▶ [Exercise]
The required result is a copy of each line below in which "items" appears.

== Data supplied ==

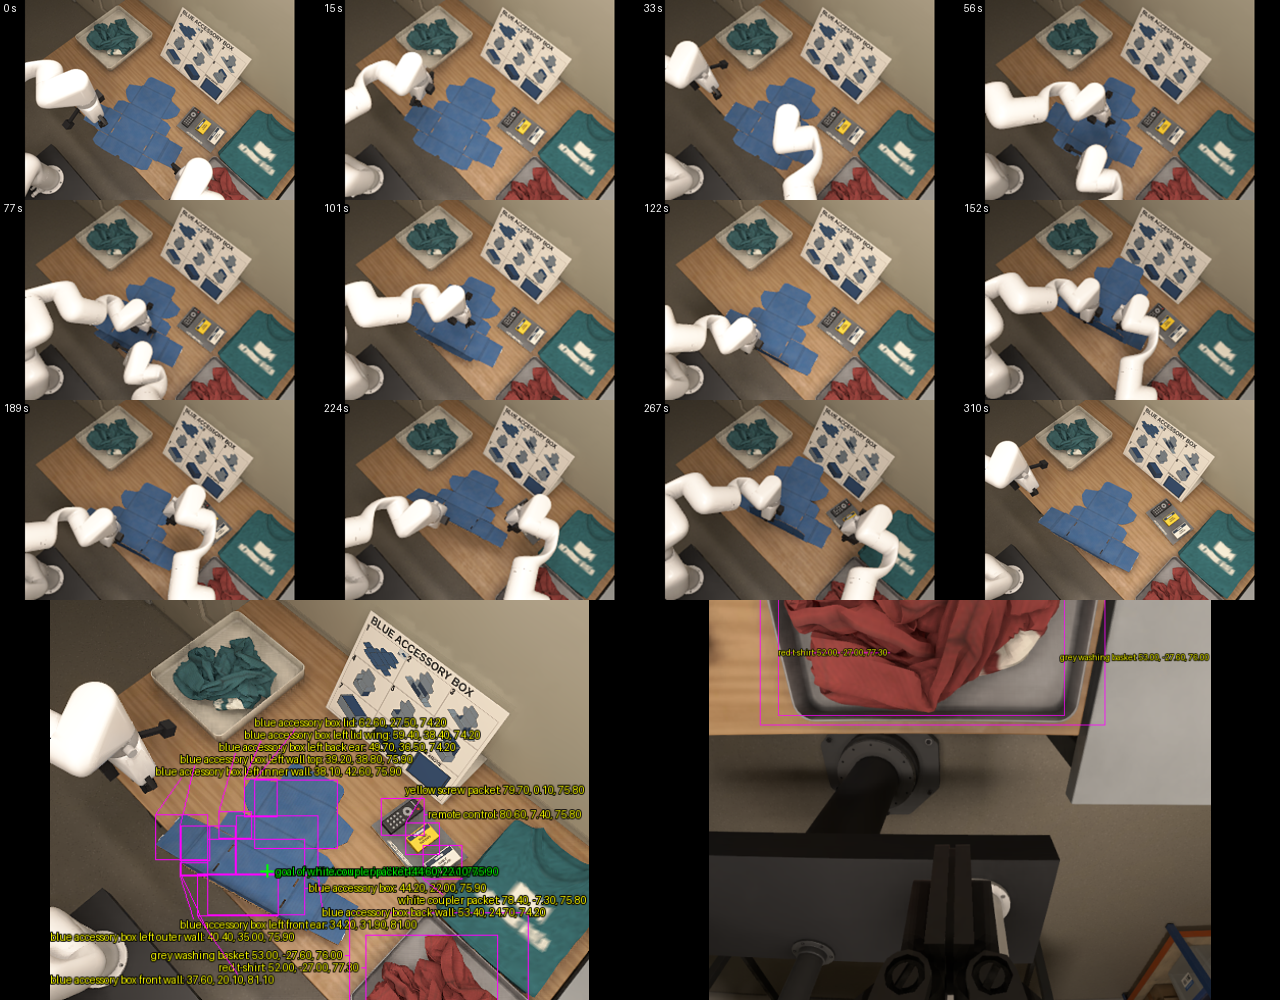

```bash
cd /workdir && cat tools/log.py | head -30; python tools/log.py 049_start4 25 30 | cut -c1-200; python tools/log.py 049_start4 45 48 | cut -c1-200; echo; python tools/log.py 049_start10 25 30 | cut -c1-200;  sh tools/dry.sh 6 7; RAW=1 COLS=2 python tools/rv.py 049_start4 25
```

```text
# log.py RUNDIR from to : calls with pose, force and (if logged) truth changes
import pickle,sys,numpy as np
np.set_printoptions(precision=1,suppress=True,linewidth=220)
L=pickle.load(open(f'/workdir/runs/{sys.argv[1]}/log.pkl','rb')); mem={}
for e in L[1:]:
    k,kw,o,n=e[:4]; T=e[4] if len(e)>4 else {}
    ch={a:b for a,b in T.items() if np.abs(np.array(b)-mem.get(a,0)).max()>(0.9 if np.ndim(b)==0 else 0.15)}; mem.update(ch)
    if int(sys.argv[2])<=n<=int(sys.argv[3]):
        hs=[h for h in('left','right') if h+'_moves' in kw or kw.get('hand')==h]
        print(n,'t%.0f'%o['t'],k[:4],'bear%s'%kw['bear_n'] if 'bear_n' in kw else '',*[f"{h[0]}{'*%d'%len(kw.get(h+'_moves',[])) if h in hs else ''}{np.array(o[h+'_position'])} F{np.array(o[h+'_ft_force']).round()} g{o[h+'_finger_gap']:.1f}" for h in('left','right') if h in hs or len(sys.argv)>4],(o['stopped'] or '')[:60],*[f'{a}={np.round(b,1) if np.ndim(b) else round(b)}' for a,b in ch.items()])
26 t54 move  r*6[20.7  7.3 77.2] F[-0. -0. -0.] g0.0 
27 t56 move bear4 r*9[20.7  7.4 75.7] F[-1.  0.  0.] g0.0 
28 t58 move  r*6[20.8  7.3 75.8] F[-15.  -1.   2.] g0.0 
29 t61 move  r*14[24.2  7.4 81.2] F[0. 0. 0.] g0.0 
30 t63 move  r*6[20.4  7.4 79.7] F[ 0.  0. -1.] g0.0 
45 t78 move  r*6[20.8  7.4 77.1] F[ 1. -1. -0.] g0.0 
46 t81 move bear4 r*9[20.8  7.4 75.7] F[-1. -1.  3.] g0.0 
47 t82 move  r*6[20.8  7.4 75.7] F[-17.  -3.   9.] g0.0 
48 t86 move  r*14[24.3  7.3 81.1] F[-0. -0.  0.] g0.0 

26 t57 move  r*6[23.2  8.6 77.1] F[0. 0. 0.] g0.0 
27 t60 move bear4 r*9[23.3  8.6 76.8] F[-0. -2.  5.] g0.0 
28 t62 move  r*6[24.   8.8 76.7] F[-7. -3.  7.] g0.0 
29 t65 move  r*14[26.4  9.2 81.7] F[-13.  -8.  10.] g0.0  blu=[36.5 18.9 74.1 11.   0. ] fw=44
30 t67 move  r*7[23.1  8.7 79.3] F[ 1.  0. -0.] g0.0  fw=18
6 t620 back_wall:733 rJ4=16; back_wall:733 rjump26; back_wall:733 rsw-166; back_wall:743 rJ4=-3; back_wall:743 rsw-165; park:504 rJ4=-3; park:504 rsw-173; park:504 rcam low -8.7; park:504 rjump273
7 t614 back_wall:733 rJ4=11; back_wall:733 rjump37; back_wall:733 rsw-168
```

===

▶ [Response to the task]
    ch={a:b for a,b in T.items() if np.abs(np.array(b)-mem.get(a,0)).max()>(0.9 if np.ndim(b)==0 else 0.15)}; mem.update(ch)
        print(n,'t%.0f'%o['t'],k[:4],'bear%s'%kw['bear_n'] if 'bear_n' in kw else '',*[f"{h[0]}{'*%d'%len(kw.get(h+'_moves',[])) if h in hs else ''}{np.array(o[h+'_position'])} F{np.array(o[h+'_ft_force']).round()} g{o[h+'_finger_gap']:.1f}" for h in('left','right') if h in hs or len(sys.argv)>4],(o['stopped'] or '')[:60],*[f'{a}={np.round(b,1) if np.ndim(b) else round(b)}' for a,b in ch.items()])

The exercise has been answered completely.